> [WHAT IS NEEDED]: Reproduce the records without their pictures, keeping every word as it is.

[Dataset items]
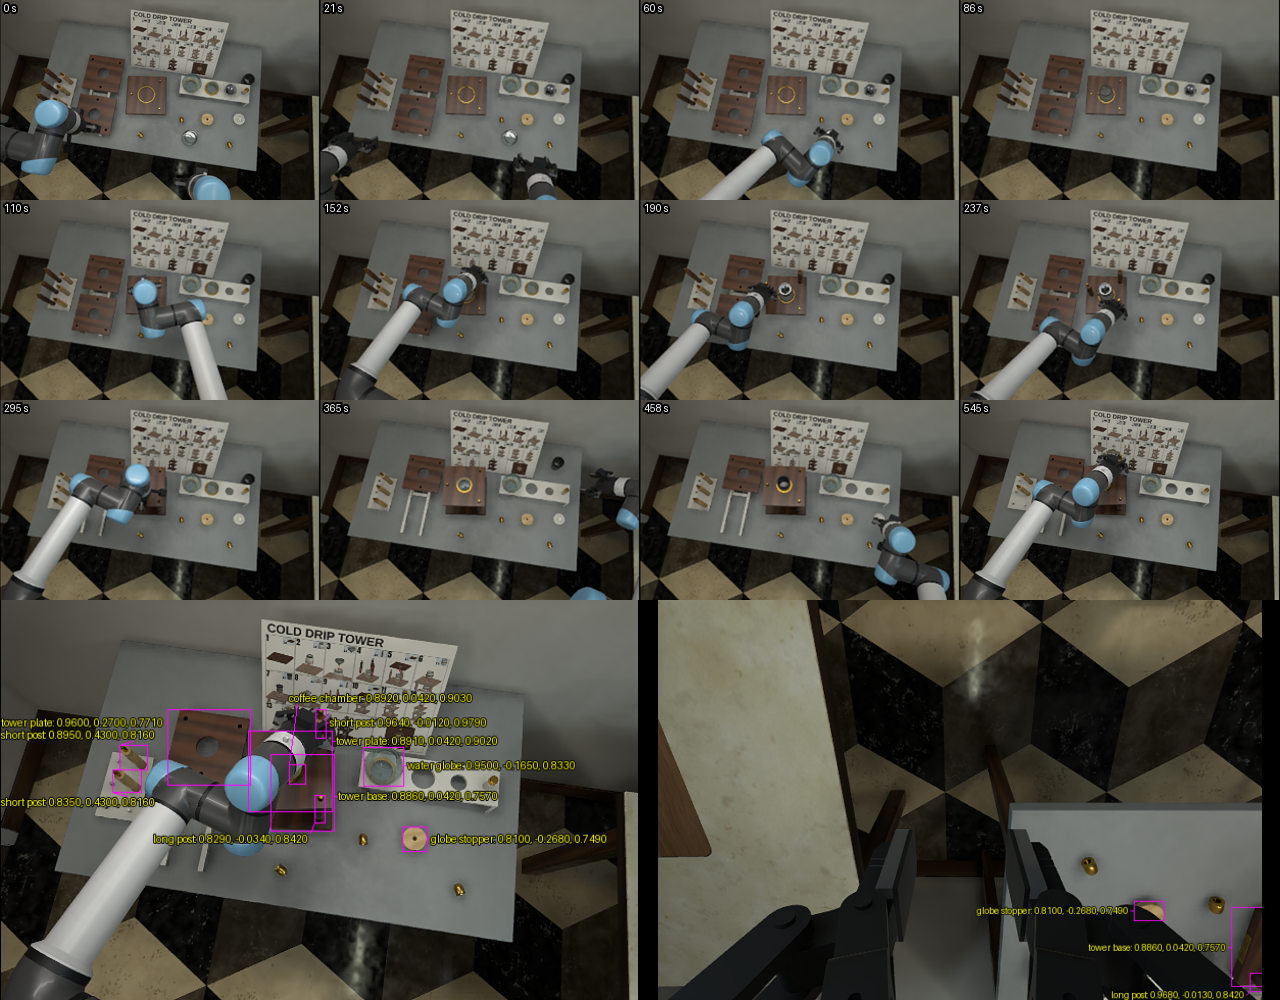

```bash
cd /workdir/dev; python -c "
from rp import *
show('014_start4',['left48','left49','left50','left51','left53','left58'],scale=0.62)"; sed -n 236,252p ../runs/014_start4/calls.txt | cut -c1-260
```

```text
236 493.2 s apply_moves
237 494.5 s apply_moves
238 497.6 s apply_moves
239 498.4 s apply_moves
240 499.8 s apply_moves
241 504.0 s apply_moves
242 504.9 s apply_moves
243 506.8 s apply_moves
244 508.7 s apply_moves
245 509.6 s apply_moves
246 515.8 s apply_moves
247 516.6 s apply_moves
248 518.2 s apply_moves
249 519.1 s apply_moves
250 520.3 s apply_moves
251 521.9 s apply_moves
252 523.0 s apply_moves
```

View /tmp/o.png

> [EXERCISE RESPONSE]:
```bash
cd /workdir/dev; python -c "
from rp import *
show('014_start4',['left48','left49','left50','left51','left53','left58'],scale=0.62)"; sed -n 236,252p ../runs/014_start4/calls.txt | cut -c1-260
```

```text
236 493.2 s apply_moves
237 494.5 s apply_moves
238 497.6 s apply_moves
239 498.4 s apply_moves
240 499.8 s apply_moves
241 504.0 s apply_moves
242 504.9 s apply_moves
243 506.8 s apply_moves
244 508.7 s apply_moves
245 509.6 s apply_moves
246 515.8 s apply_moves
247 516.6 s apply_moves
248 518.2 s apply_moves
249 519.1 s apply_moves
250 520.3 s apply_moves
251 521.9 s apply_moves
252 523.0 s apply_moves
```

View /tmp/o.png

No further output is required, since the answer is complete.